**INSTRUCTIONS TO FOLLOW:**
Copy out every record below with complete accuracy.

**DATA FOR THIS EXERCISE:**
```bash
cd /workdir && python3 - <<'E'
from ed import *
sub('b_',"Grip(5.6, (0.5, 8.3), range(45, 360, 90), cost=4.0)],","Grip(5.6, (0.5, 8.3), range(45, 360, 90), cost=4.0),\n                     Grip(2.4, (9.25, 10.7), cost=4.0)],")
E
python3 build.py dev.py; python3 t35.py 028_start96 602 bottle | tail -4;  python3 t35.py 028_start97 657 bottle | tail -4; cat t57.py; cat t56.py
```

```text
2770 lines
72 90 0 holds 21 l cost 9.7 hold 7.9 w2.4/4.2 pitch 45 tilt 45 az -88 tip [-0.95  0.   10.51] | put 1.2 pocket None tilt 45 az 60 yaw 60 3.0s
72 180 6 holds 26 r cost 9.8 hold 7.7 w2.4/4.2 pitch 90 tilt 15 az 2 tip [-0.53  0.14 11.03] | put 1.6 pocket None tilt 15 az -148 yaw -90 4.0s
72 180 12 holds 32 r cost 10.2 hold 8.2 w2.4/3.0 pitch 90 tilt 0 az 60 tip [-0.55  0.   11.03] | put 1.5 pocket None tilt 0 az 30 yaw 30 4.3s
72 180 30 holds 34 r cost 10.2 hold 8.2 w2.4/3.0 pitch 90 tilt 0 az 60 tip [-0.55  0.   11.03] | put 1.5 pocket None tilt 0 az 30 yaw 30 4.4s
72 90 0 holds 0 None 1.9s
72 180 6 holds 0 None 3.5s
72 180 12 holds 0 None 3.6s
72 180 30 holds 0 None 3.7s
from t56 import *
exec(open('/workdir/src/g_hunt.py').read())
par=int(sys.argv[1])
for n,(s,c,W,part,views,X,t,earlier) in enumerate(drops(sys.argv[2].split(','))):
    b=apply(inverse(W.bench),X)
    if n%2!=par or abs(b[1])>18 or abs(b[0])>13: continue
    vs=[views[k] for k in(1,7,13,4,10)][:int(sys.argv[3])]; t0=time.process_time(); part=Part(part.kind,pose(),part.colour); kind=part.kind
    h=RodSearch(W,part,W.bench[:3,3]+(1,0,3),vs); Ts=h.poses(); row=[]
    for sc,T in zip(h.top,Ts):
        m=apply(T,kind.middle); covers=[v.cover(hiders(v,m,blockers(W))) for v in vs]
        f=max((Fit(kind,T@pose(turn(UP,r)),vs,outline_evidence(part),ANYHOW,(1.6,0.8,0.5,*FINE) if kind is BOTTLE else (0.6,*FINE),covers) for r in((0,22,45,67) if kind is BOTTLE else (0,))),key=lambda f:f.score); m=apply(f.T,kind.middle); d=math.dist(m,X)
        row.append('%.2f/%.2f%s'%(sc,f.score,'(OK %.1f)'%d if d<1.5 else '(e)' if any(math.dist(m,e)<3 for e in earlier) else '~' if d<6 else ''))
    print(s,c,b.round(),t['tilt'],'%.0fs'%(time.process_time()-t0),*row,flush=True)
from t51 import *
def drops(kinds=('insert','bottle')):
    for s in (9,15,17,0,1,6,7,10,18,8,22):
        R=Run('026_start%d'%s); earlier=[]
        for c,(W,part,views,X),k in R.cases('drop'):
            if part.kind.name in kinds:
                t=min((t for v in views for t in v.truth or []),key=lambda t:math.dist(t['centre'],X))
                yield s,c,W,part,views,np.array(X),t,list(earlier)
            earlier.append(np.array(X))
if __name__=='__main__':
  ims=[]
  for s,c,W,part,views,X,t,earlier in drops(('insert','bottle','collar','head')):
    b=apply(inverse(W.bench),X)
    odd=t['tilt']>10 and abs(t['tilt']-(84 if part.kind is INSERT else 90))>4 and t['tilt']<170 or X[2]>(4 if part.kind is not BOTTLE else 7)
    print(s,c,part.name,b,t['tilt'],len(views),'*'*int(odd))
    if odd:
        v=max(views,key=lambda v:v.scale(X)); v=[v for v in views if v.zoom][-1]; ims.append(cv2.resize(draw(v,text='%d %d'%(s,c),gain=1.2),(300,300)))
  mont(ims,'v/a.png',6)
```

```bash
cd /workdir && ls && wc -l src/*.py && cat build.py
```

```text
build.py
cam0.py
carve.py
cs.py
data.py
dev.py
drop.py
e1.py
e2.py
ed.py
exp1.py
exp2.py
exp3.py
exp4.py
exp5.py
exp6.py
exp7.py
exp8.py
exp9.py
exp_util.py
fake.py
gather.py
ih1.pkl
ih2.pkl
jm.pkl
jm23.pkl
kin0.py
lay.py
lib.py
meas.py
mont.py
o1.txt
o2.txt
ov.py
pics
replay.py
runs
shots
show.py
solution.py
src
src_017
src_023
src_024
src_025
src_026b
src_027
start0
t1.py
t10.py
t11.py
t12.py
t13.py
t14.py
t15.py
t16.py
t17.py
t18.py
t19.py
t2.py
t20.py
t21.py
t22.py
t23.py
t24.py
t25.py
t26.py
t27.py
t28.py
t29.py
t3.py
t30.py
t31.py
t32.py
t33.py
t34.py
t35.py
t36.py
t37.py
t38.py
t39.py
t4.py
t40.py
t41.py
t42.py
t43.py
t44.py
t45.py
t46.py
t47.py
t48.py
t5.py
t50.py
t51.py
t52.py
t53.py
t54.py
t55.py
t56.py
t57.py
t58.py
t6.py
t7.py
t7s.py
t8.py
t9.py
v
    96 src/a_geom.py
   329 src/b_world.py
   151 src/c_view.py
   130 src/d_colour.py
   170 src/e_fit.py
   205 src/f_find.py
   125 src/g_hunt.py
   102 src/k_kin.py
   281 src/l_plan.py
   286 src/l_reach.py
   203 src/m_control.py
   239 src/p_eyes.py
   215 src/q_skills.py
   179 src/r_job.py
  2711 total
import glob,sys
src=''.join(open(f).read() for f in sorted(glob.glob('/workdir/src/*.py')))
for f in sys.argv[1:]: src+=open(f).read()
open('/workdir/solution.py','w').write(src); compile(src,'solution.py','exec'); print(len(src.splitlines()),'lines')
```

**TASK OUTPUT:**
```bash
cd /workdir && python3 - <<'E'
from ed import *
sub('b_',"Grip(5.6, (0.5, 8.3), range(45, 360, 90), cost=4.0)],","Grip(5.6, (0.5, 8.3), range(45, 360, 90), cost=4.0),\n                     Grip(2.4, (9.25, 10.7), cost=4.0)],")
E
python3 build.py dev.py; python3 t35.py 028_start96 602 bottle | tail -4;  python3 t35.py 028_start97 657 bottle | tail -4; cat t57.py; cat t56.py
```

```text
2770 lines
72 90 0 holds 21 l cost 9.7 hold 7.9 w2.4/4.2 pitch 45 tilt 45 az -88 tip [-0.95  0.   10.51] | put 1.2 pocket None tilt 45 az 60 yaw 60 3.0s
72 180 6 holds 26 r cost 9.8 hold 7.7 w2.4/4.2 pitch 90 tilt 15 az 2 tip [-0.53  0.14 11.03] | put 1.6 pocket None tilt 15 az -148 yaw -90 4.0s
72 180 12 holds 32 r cost 10.2 hold 8.2 w2.4/3.0 pitch 90 tilt 0 az 60 tip [-0.55  0.   11.03] | put 1.5 pocket None tilt 0 az 30 yaw 30 4.3s
72 180 30 holds 34 r cost 10.2 hold 8.2 w2.4/3.0 pitch 90 tilt 0 az 60 tip [-0.55  0.   11.03] | put 1.5 pocket None tilt 0 az 30 yaw 30 4.4s
72 90 0 holds 0 None 1.9s
72 180 6 holds 0 None 3.5s
72 180 12 holds 0 None 3.6s
72 180 30 holds 0 None 3.7s
from t56 import *
exec(open('/workdir/src/g_hunt.py').read())
par=int(sys.argv[1])
for n,(s,c,W,part,views,X,t,earlier) in enumerate(drops(sys.argv[2].split(','))):
    b=apply(inverse(W.bench),X)
    if n%2!=par or abs(b[1])>18 or abs(b[0])>13: continue
    vs=[views[k] for k in(1,7,13,4,10)][:int(sys.argv[3])]; t0=time.process_time(); part=Part(part.kind,pose(),part.colour); kind=part.kind
    h=RodSearch(W,part,W.bench[:3,3]+(1,0,3),vs); Ts=h.poses(); row=[]
    for sc,T in zip(h.top,Ts):
        m=apply(T,kind.middle); covers=[v.cover(hiders(v,m,blockers(W))) for v in vs]
        f=max((Fit(kind,T@pose(turn(UP,r)),vs,outline_evidence(part),ANYHOW,(1.6,0.8,0.5,*FINE) if kind is BOTTLE else (0.6,*FINE),covers) for r in((0,22,45,67) if kind is BOTTLE else (0,))),key=lambda f:f.score); m=apply(f.T,kind.middle); d=math.dist(m,X)
        row.append('%.2f/%.2f%s'%(sc,f.score,'(OK %.1f)'%d if d<1.5 else '(e)' if any(math.dist(m,e)<3 for e in earlier) else '~' if d<6 else ''))
    print(s,c,b.round(),t['tilt'],'%.0fs'%(time.process_time()-t0),*row,flush=True)
from t51 import *
def drops(kinds=('insert','bottle')):
    for s in (9,15,17,0,1,6,7,10,18,8,22):
        R=Run('026_start%d'%s); earlier=[]
        for c,(W,part,views,X),k in R.cases('drop'):
            if part.kind.name in kinds:
                t=min((t for v in views for t in v.truth or []),key=lambda t:math.dist(t['centre'],X))
                yield s,c,W,part,views,np.array(X),t,list(earlier)
            earlier.append(np.array(X))
if __name__=='__main__':
  ims=[]
  for s,c,W,part,views,X,t,earlier in drops(('insert','bottle','collar','head')):
    b=apply(inverse(W.bench),X)
    odd=t['tilt']>10 and abs(t['tilt']-(84 if part.kind is INSERT else 90))>4 and t['tilt']<170 or X[2]>(4 if part.kind is not BOTTLE else 7)
    print(s,c,part.name,b,t['tilt'],len(views),'*'*int(odd))
    if odd:
        v=max(views,key=lambda v:v.scale(X)); v=[v for v in views if v.zoom][-1]; ims.append(cv2.resize(draw(v,text='%d %d'%(s,c),gain=1.2),(300,300)))
  mont(ims,'v/a.png',6)
```

```bash
cd /workdir && ls && wc -l src/*.py && cat build.py
```

```text
build.py
cam0.py
carve.py
cs.py
data.py
dev.py
drop.py
e1.py
e2.py
ed.py
exp1.py
exp2.py
exp3.py
exp4.py
exp5.py
exp6.py
exp7.py
exp8.py
exp9.py
exp_util.py
fake.py
gather.py
ih1.pkl
ih2.pkl
jm.pkl
jm23.pkl
kin0.py
lay.py
lib.py
meas.py
mont.py
o1.txt
o2.txt
ov.py
pics
replay.py
runs
shots
show.py
solution.py
src
src_017
src_023
src_024
src_025
src_026b
src_027
start0
t1.py
t10.py
t11.py
t12.py
t13.py
t14.py
t15.py
t16.py
t17.py
t18.py
t19.py
t2.py
t20.py
t21.py
t22.py
t23.py
t24.py
t25.py
t26.py
t27.py
t28.py
t29.py
t3.py
t30.py
t31.py
t32.py
t33.py
t34.py
t35.py
t36.py
t37.py
t38.py
t39.py
t4.py
t40.py
t41.py
t42.py
t43.py
t44.py
t45.py
t46.py
t47.py
t48.py
t5.py
t50.py
t51.py
t52.py
t53.py
t54.py
t55.py
t56.py
t57.py
t58.py
t6.py
t7.py
t7s.py
t8.py
t9.py
v
    96 src/a_geom.py
   329 src/b_world.py
   151 src/c_view.py
   130 src/d_colour.py
   170 src/e_fit.py
   205 src/f_find.py
   125 src/g_hunt.py
   102 src/k_kin.py
   281 src/l_plan.py
   286 src/l_reach.py
   203 src/m_control.py
   239 src/p_eyes.py
   215 src/q_skills.py
   179 src/r_job.py
  2711 total
import glob,sys
src=''.join(open(f).read() for f in sorted(glob.glob('/workdir/src/*.py')))
for f in sys.argv[1:]: src+=open(f).read()
open('/workdir/solution.py','w').write(src); compile(src,'solution.py','exec'); print(len(src.splitlines()),'lines')
```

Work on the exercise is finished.